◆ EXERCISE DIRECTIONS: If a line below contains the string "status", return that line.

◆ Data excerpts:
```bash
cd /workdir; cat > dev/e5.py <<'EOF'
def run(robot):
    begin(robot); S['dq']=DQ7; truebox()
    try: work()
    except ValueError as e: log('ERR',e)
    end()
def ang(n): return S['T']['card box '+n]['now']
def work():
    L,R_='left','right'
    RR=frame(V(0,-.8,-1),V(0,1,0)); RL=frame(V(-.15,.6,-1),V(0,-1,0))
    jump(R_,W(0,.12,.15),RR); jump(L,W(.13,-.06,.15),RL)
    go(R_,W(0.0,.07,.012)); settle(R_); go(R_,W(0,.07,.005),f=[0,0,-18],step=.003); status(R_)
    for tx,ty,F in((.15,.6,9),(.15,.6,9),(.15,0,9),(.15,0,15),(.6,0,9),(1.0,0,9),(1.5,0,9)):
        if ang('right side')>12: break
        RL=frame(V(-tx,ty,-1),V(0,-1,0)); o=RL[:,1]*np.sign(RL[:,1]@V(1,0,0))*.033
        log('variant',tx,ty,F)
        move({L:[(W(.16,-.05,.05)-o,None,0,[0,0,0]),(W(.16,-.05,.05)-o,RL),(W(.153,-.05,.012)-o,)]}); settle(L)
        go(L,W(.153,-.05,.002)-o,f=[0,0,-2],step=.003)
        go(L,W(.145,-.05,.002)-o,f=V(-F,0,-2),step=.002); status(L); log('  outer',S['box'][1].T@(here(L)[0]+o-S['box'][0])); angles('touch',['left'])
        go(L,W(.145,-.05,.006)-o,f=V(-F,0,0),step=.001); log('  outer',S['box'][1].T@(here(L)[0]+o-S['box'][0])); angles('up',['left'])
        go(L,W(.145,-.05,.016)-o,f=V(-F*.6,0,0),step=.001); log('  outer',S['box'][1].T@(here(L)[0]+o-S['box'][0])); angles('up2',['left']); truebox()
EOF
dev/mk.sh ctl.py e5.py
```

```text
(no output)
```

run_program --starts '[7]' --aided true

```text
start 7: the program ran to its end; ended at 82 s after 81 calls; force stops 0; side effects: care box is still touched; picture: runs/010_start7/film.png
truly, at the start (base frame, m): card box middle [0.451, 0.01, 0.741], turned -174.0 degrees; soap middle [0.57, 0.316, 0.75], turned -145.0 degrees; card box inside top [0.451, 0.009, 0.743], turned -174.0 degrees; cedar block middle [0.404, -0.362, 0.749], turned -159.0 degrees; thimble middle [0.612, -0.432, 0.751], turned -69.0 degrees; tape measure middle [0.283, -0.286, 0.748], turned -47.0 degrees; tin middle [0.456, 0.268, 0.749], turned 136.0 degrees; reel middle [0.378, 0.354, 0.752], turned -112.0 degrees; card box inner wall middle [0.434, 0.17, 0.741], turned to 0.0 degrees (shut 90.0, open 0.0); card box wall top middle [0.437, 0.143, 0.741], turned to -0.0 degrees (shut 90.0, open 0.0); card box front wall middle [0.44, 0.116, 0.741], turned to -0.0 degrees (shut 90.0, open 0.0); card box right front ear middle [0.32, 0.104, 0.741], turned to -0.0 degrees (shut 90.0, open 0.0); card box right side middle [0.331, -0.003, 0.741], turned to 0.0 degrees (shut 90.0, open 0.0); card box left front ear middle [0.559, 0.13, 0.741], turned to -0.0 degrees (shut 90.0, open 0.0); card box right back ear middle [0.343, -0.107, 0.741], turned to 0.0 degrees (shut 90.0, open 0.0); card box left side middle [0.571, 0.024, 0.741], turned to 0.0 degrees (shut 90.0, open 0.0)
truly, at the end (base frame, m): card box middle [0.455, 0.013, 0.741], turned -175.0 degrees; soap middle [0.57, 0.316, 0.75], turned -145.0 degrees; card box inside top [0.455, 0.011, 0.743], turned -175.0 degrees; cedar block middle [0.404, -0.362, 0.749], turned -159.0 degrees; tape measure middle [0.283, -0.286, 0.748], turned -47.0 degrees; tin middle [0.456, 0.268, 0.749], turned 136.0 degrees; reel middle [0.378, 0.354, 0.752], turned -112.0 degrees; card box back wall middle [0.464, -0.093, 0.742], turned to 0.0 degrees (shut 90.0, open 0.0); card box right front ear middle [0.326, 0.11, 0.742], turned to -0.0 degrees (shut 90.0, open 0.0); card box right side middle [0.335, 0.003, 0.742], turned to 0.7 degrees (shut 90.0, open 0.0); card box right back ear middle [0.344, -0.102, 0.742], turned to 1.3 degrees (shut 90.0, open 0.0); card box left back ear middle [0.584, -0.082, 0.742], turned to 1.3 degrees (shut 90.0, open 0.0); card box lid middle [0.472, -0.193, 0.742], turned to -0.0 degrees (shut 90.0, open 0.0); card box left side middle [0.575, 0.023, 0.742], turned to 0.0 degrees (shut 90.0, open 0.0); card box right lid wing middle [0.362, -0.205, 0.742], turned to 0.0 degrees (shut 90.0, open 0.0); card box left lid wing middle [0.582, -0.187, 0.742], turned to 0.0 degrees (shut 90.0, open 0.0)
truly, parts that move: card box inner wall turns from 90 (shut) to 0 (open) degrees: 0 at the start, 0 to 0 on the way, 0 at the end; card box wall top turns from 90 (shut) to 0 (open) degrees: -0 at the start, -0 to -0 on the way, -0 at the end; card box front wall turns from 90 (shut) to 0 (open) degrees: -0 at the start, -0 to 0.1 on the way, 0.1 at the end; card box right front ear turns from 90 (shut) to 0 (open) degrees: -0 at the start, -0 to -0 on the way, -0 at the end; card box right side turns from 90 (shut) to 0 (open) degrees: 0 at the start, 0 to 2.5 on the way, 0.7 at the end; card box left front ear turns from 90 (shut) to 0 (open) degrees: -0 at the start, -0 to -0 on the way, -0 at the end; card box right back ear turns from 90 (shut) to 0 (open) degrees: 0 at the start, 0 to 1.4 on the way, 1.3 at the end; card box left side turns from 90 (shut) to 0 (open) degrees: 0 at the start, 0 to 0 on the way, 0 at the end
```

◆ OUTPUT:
    go(R_,W(0.0,.07,.012)); settle(R_); go(R_,W(0,.07,.005),f=[0,0,-18],step=.003); status(R_)
        go(L,W(.145,-.05,.002)-o,f=V(-F,0,-2),step=.002); status(L); log('  outer',S['box'][1].T@(here(L)[0]+o-S['box'][0])); angles('touch',['left'])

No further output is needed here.